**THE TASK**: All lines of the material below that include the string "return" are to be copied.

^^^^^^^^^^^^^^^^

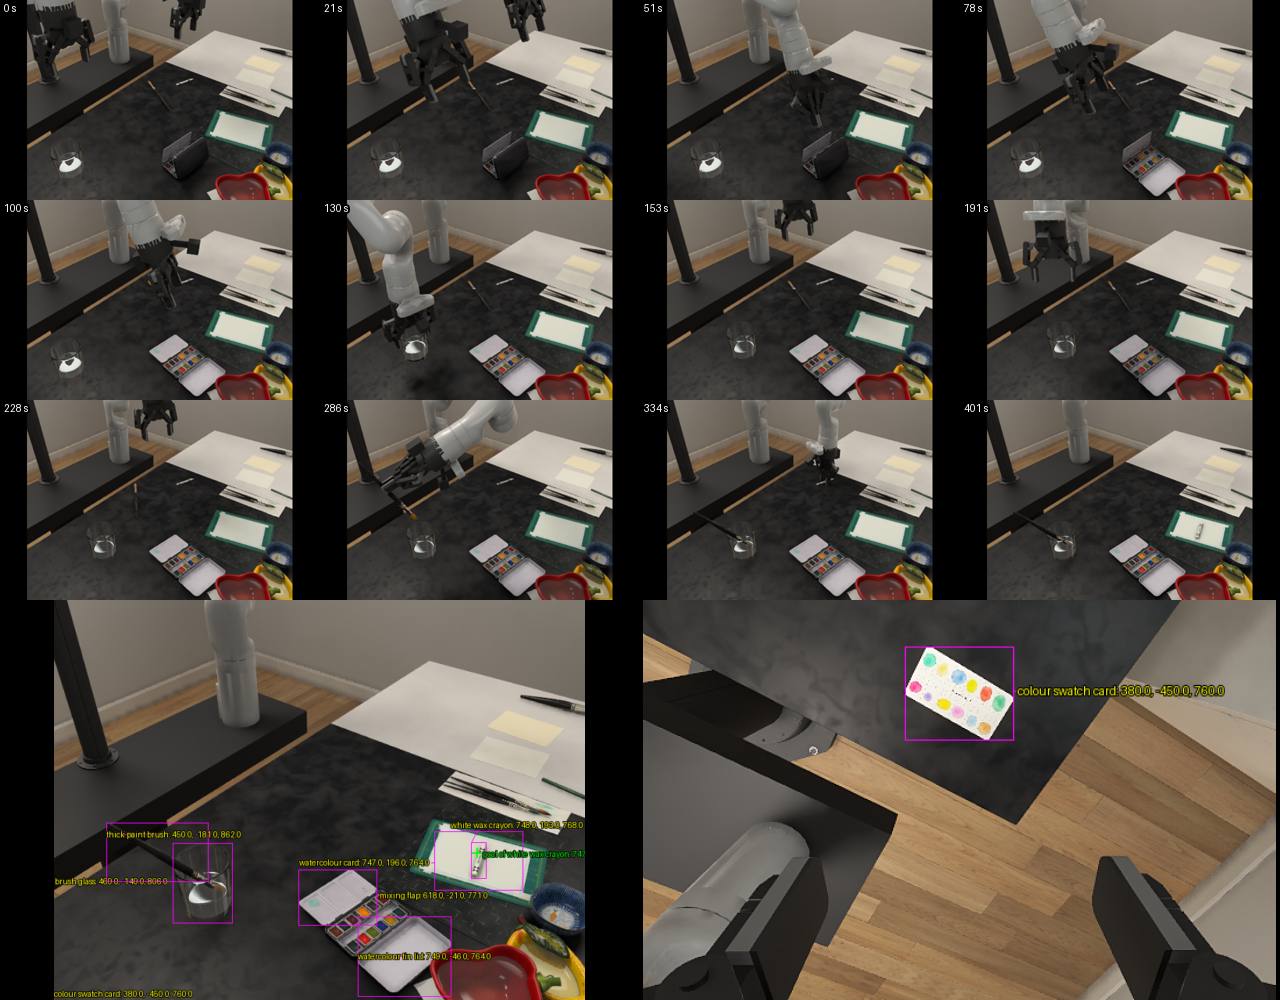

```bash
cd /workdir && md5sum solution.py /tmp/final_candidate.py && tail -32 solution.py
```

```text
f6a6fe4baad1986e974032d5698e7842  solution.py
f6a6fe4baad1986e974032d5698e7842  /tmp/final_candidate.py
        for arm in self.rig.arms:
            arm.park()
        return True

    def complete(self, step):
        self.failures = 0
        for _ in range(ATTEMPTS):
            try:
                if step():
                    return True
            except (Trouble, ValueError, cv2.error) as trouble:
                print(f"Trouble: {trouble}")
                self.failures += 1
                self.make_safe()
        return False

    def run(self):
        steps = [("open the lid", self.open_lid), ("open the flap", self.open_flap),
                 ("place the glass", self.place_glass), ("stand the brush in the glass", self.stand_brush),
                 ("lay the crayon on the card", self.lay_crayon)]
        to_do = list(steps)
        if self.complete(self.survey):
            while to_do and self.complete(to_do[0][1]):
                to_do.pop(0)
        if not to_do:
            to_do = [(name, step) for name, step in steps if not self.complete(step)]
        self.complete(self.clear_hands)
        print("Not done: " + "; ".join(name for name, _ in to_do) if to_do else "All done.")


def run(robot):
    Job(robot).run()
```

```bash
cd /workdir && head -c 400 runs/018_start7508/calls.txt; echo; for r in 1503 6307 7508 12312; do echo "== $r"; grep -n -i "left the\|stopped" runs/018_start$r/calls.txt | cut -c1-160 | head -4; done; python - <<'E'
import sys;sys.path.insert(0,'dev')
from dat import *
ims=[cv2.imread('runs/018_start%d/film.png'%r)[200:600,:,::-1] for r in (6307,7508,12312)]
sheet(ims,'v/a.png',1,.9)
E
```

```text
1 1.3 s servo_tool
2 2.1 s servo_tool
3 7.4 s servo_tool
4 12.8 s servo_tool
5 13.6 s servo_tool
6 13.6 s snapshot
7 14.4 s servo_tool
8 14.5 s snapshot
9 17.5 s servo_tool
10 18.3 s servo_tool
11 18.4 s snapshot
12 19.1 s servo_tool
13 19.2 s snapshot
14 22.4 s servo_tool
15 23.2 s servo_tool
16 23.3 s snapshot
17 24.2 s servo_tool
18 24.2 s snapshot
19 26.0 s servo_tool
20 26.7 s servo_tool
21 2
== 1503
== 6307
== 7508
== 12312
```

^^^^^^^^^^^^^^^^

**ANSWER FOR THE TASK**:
        return True
                    return True
        return False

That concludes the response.